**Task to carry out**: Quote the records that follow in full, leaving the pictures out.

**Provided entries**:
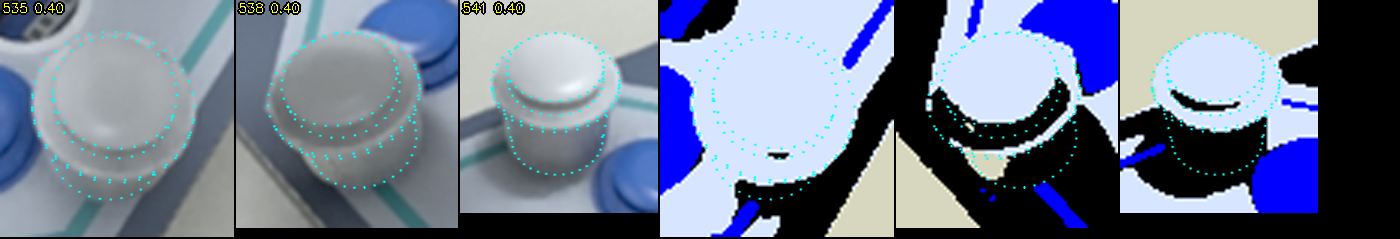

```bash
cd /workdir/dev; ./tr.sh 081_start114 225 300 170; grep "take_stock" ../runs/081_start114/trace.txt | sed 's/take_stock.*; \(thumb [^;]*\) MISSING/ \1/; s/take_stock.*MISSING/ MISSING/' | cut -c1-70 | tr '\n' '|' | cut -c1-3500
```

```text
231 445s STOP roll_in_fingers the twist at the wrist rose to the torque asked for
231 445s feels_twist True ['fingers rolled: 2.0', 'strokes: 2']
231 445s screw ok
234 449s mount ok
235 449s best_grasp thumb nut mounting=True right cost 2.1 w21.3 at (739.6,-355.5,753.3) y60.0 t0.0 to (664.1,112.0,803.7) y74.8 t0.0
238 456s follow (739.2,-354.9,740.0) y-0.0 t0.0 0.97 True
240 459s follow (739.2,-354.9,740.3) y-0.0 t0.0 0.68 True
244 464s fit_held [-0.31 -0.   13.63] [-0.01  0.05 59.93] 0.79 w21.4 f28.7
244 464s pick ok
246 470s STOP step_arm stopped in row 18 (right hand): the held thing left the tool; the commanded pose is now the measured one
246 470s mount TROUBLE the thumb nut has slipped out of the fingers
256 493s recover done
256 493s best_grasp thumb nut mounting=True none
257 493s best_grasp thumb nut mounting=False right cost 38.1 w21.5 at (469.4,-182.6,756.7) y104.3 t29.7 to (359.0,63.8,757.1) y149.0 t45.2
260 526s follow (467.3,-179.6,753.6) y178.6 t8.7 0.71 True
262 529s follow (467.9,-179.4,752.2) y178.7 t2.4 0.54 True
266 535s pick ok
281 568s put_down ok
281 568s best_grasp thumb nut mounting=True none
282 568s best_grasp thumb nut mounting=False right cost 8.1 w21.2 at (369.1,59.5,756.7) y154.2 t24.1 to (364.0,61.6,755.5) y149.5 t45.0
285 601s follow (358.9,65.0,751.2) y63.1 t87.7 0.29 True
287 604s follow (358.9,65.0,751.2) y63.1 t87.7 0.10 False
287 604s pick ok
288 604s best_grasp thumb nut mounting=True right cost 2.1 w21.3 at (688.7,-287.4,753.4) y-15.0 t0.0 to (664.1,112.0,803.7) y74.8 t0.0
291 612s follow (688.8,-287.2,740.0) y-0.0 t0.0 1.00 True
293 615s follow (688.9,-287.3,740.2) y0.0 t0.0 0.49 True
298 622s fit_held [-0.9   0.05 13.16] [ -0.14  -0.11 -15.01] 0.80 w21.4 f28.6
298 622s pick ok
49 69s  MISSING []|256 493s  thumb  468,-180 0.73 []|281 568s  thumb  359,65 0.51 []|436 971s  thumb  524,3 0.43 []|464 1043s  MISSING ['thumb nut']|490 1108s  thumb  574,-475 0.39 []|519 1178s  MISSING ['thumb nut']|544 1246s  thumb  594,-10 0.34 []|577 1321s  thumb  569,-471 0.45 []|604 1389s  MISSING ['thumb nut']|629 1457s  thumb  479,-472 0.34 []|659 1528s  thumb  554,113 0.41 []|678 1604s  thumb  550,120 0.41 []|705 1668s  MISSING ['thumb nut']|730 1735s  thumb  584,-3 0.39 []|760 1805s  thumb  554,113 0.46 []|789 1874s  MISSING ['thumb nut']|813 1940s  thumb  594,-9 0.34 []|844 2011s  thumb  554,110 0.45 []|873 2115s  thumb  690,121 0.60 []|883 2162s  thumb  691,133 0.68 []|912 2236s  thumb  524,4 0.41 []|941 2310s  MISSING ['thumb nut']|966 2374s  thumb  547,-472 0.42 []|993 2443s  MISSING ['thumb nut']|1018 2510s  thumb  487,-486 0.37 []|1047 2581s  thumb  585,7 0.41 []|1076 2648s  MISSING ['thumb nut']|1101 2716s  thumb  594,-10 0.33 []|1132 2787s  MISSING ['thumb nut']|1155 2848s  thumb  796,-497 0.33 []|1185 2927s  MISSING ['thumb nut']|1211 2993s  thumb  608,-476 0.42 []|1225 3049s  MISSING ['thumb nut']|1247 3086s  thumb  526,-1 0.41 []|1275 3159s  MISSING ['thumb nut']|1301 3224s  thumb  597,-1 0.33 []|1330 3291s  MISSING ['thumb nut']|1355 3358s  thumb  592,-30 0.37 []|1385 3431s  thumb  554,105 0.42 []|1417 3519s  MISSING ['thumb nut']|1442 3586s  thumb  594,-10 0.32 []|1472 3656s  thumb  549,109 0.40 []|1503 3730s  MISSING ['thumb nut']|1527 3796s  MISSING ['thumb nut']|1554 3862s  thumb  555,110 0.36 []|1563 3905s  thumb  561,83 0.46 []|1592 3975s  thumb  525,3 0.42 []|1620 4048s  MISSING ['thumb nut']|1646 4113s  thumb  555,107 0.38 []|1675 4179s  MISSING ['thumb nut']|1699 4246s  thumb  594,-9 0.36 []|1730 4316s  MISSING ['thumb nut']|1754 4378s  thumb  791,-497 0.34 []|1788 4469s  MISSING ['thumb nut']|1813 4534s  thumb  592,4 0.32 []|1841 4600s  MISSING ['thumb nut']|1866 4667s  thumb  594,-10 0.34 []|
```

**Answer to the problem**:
```bash
cd /workdir/dev; ./tr.sh 081_start114 225 300 170; grep "take_stock" ../runs/081_start114/trace.txt | sed 's/take_stock.*; \(thumb [^;]*\) MISSING/ \1/; s/take_stock.*MISSING/ MISSING/' | cut -c1-70 | tr '\n' '|' | cut -c1-3500
```

```text
231 445s STOP roll_in_fingers the twist at the wrist rose to the torque asked for
231 445s feels_twist True ['fingers rolled: 2.0', 'strokes: 2']
231 445s screw ok
234 449s mount ok
235 449s best_grasp thumb nut mounting=True right cost 2.1 w21.3 at (739.6,-355.5,753.3) y60.0 t0.0 to (664.1,112.0,803.7) y74.8 t0.0
238 456s follow (739.2,-354.9,740.0) y-0.0 t0.0 0.97 True
240 459s follow (739.2,-354.9,740.3) y-0.0 t0.0 0.68 True
244 464s fit_held [-0.31 -0.   13.63] [-0.01  0.05 59.93] 0.79 w21.4 f28.7
244 464s pick ok
246 470s STOP step_arm stopped in row 18 (right hand): the held thing left the tool; the commanded pose is now the measured one
246 470s mount TROUBLE the thumb nut has slipped out of the fingers
256 493s recover done
256 493s best_grasp thumb nut mounting=True none
257 493s best_grasp thumb nut mounting=False right cost 38.1 w21.5 at (469.4,-182.6,756.7) y104.3 t29.7 to (359.0,63.8,757.1) y149.0 t45.2
260 526s follow (467.3,-179.6,753.6) y178.6 t8.7 0.71 True
262 529s follow (467.9,-179.4,752.2) y178.7 t2.4 0.54 True
266 535s pick ok
281 568s put_down ok
281 568s best_grasp thumb nut mounting=True none
282 568s best_grasp thumb nut mounting=False right cost 8.1 w21.2 at (369.1,59.5,756.7) y154.2 t24.1 to (364.0,61.6,755.5) y149.5 t45.0
285 601s follow (358.9,65.0,751.2) y63.1 t87.7 0.29 True
287 604s follow (358.9,65.0,751.2) y63.1 t87.7 0.10 False
287 604s pick ok
288 604s best_grasp thumb nut mounting=True right cost 2.1 w21.3 at (688.7,-287.4,753.4) y-15.0 t0.0 to (664.1,112.0,803.7) y74.8 t0.0
291 612s follow (688.8,-287.2,740.0) y-0.0 t0.0 1.00 True
293 615s follow (688.9,-287.3,740.2) y0.0 t0.0 0.49 True
298 622s fit_held [-0.9   0.05 13.16] [ -0.14  -0.11 -15.01] 0.80 w21.4 f28.6
298 622s pick ok
49 69s  MISSING []|256 493s  thumb  468,-180 0.73 []|281 568s  thumb  359,65 0.51 []|436 971s  thumb  524,3 0.43 []|464 1043s  MISSING ['thumb nut']|490 1108s  thumb  574,-475 0.39 []|519 1178s  MISSING ['thumb nut']|544 1246s  thumb  594,-10 0.34 []|577 1321s  thumb  569,-471 0.45 []|604 1389s  MISSING ['thumb nut']|629 1457s  thumb  479,-472 0.34 []|659 1528s  thumb  554,113 0.41 []|678 1604s  thumb  550,120 0.41 []|705 1668s  MISSING ['thumb nut']|730 1735s  thumb  584,-3 0.39 []|760 1805s  thumb  554,113 0.46 []|789 1874s  MISSING ['thumb nut']|813 1940s  thumb  594,-9 0.34 []|844 2011s  thumb  554,110 0.45 []|873 2115s  thumb  690,121 0.60 []|883 2162s  thumb  691,133 0.68 []|912 2236s  thumb  524,4 0.41 []|941 2310s  MISSING ['thumb nut']|966 2374s  thumb  547,-472 0.42 []|993 2443s  MISSING ['thumb nut']|1018 2510s  thumb  487,-486 0.37 []|1047 2581s  thumb  585,7 0.41 []|1076 2648s  MISSING ['thumb nut']|1101 2716s  thumb  594,-10 0.33 []|1132 2787s  MISSING ['thumb nut']|1155 2848s  thumb  796,-497 0.33 []|1185 2927s  MISSING ['thumb nut']|1211 2993s  thumb  608,-476 0.42 []|1225 3049s  MISSING ['thumb nut']|1247 3086s  thumb  526,-1 0.41 []|1275 3159s  MISSING ['thumb nut']|1301 3224s  thumb  597,-1 0.33 []|1330 3291s  MISSING ['thumb nut']|1355 3358s  thumb  592,-30 0.37 []|1385 3431s  thumb  554,105 0.42 []|1417 3519s  MISSING ['thumb nut']|1442 3586s  thumb  594,-10 0.32 []|1472 3656s  thumb  549,109 0.40 []|1503 3730s  MISSING ['thumb nut']|1527 3796s  MISSING ['thumb nut']|1554 3862s  thumb  555,110 0.36 []|1563 3905s  thumb  561,83 0.46 []|1592 3975s  thumb  525,3 0.42 []|1620 4048s  MISSING ['thumb nut']|1646 4113s  thumb  555,107 0.38 []|1675 4179s  MISSING ['thumb nut']|1699 4246s  thumb  594,-9 0.36 []|1730 4316s  MISSING ['thumb nut']|1754 4378s  thumb  791,-497 0.34 []|1788 4469s  MISSING ['thumb nut']|1813 4534s  thumb  592,4 0.32 []|1841 4600s  MISSING ['thumb nut']|1866 4667s  thumb  594,-10 0.34 []|
```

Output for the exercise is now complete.